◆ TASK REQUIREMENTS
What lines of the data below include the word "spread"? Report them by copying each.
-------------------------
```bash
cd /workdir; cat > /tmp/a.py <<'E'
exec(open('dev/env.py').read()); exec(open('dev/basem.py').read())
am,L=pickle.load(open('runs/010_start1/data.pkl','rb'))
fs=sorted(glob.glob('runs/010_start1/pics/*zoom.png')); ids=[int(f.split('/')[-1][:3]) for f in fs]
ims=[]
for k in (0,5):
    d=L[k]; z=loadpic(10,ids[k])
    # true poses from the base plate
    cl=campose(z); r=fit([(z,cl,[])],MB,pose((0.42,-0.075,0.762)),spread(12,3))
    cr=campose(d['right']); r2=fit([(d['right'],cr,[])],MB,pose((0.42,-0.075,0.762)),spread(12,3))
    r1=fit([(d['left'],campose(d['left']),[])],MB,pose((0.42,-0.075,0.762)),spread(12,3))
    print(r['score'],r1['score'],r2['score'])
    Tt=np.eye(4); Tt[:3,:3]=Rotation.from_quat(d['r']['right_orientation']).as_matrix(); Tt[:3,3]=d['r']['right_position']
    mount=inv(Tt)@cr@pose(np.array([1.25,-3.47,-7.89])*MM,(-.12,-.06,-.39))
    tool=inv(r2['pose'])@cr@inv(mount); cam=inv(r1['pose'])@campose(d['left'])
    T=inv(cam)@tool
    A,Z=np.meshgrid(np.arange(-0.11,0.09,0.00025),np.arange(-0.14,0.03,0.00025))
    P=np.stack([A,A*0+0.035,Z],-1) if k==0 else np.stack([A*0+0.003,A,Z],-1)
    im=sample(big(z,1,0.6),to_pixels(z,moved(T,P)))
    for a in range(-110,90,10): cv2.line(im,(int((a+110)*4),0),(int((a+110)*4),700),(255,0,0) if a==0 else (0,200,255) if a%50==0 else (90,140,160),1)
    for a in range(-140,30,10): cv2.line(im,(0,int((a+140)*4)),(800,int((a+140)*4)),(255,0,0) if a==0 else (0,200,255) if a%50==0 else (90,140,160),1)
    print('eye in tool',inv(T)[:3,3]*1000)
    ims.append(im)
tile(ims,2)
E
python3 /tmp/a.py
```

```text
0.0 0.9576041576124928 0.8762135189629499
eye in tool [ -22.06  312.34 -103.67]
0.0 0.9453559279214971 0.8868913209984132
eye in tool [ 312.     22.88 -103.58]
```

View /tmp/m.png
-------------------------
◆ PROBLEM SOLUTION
    cl=campose(z); r=fit([(z,cl,[])],MB,pose((0.42,-0.075,0.762)),spread(12,3))
    cr=campose(d['right']); r2=fit([(d['right'],cr,[])],MB,pose((0.42,-0.075,0.762)),spread(12,3))
    r1=fit([(d['left'],campose(d['left']),[])],MB,pose((0.42,-0.075,0.762)),spread(12,3))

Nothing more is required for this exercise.